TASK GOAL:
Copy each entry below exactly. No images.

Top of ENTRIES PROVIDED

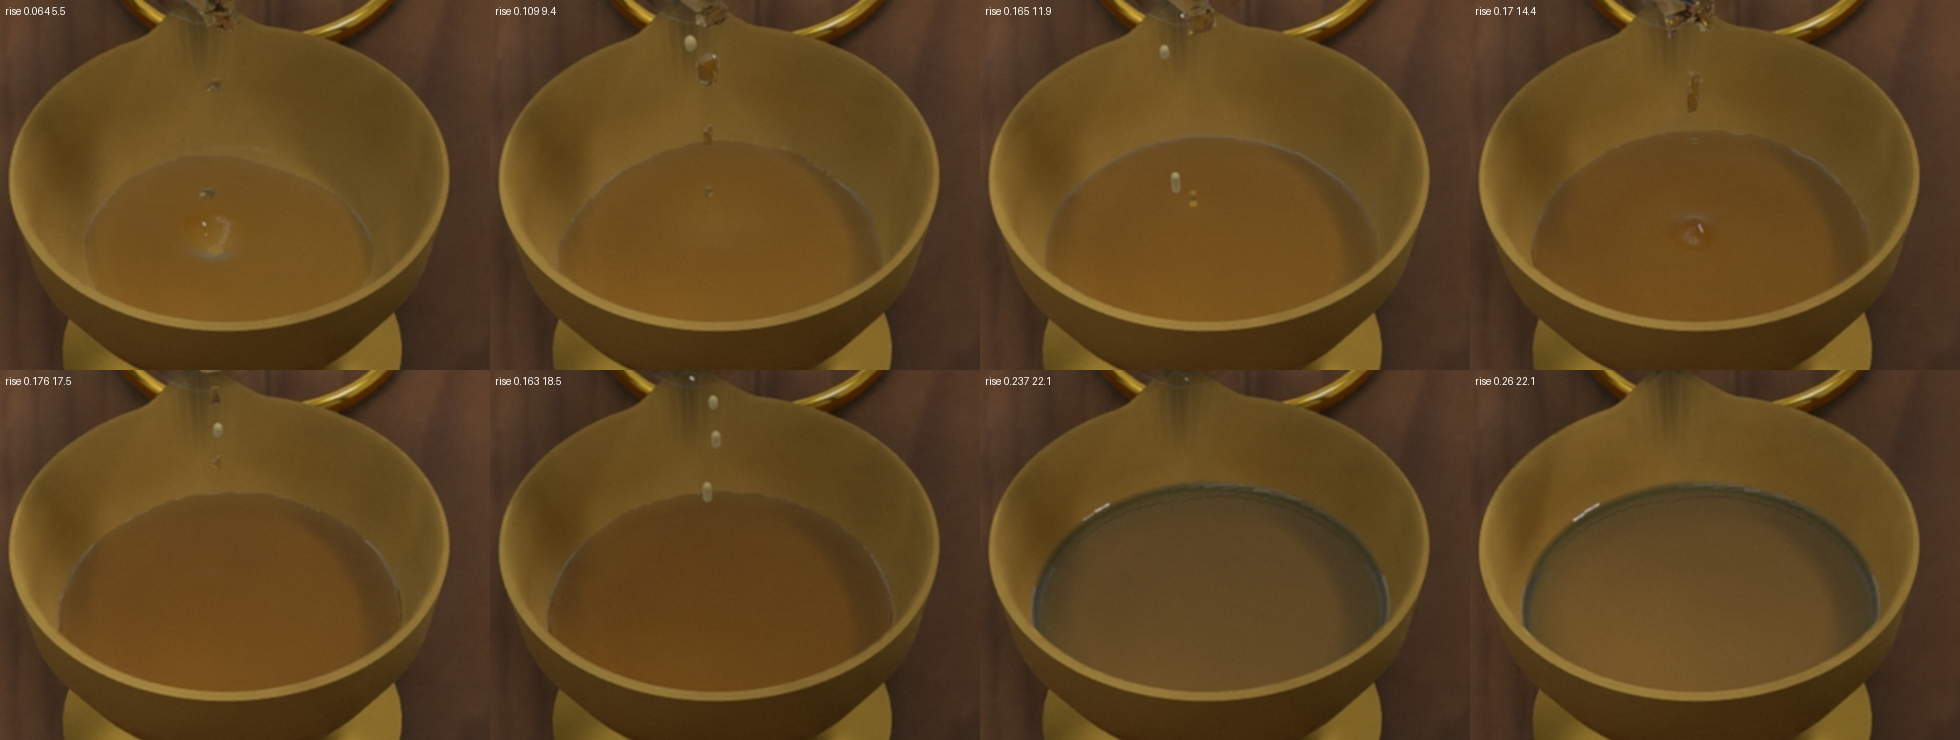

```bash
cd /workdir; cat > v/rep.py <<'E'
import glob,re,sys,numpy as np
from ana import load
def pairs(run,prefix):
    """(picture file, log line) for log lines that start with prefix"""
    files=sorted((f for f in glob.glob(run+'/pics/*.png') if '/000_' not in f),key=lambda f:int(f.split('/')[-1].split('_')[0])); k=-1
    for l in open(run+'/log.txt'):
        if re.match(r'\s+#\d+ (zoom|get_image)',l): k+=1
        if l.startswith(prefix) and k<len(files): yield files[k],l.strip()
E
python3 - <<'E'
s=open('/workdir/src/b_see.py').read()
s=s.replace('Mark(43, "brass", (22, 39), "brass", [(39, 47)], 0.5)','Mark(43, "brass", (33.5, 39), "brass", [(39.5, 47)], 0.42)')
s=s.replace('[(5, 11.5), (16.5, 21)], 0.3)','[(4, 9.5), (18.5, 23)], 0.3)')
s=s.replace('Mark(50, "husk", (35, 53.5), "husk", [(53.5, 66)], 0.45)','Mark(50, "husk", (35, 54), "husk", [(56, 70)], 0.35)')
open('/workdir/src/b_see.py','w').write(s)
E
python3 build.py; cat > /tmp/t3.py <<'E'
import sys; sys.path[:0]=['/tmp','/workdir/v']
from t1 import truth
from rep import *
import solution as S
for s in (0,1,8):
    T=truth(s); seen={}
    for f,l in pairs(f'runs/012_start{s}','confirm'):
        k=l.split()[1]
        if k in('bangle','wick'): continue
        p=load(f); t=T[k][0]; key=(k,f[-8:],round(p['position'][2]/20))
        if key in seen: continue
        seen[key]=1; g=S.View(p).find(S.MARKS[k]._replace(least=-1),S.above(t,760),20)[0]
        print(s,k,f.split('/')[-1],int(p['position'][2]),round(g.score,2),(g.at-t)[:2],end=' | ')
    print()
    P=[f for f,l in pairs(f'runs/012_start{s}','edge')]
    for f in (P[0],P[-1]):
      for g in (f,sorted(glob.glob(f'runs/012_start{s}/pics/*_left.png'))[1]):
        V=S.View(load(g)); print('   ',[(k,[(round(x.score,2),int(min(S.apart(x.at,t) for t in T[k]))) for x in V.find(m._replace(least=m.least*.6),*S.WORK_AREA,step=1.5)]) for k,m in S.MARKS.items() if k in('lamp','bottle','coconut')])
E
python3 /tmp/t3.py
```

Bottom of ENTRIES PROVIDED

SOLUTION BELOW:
```bash
cd /workdir; cat > v/rep.py <<'E'
import glob,re,sys,numpy as np
from ana import load
def pairs(run,prefix):
    """(picture file, log line) for log lines that start with prefix"""
    files=sorted((f for f in glob.glob(run+'/pics/*.png') if '/000_' not in f),key=lambda f:int(f.split('/')[-1].split('_')[0])); k=-1
    for l in open(run+'/log.txt'):
        if re.match(r'\s+#\d+ (zoom|get_image)',l): k+=1
        if l.startswith(prefix) and k<len(files): yield files[k],l.strip()
E
python3 - <<'E'
s=open('/workdir/src/b_see.py').read()
s=s.replace('Mark(43, "brass", (22, 39), "brass", [(39, 47)], 0.5)','Mark(43, "brass", (33.5, 39), "brass", [(39.5, 47)], 0.42)')
s=s.replace('[(5, 11.5), (16.5, 21)], 0.3)','[(4, 9.5), (18.5, 23)], 0.3)')
s=s.replace('Mark(50, "husk", (35, 53.5), "husk", [(53.5, 66)], 0.45)','Mark(50, "husk", (35, 54), "husk", [(56, 70)], 0.35)')
open('/workdir/src/b_see.py','w').write(s)
E
python3 build.py; cat > /tmp/t3.py <<'E'
import sys; sys.path[:0]=['/tmp','/workdir/v']
from t1 import truth
from rep import *
import solution as S
for s in (0,1,8):
    T=truth(s); seen={}
    for f,l in pairs(f'runs/012_start{s}','confirm'):
        k=l.split()[1]
        if k in('bangle','wick'): continue
        p=load(f); t=T[k][0]; key=(k,f[-8:],round(p['position'][2]/20))
        if key in seen: continue
        seen[key]=1; g=S.View(p).find(S.MARKS[k]._replace(least=-1),S.above(t,760),20)[0]
        print(s,k,f.split('/')[-1],int(p['position'][2]),round(g.score,2),(g.at-t)[:2],end=' | ')
    print()
    P=[f for f,l in pairs(f'runs/012_start{s}','edge')]
    for f in (P[0],P[-1]):
      for g in (f,sorted(glob.glob(f'runs/012_start{s}/pics/*_left.png'))[1]):
        V=S.View(load(g)); print('   ',[(k,[(round(x.score,2),int(min(S.apart(x.at,t) for t in T[k]))) for x in V.find(m._replace(least=m.least*.6),*S.WORK_AREA,step=1.5)]) for k,m in S.MARKS.items() if k in('lamp','bottle','coconut')])
E
python3 /tmp/t3.py
```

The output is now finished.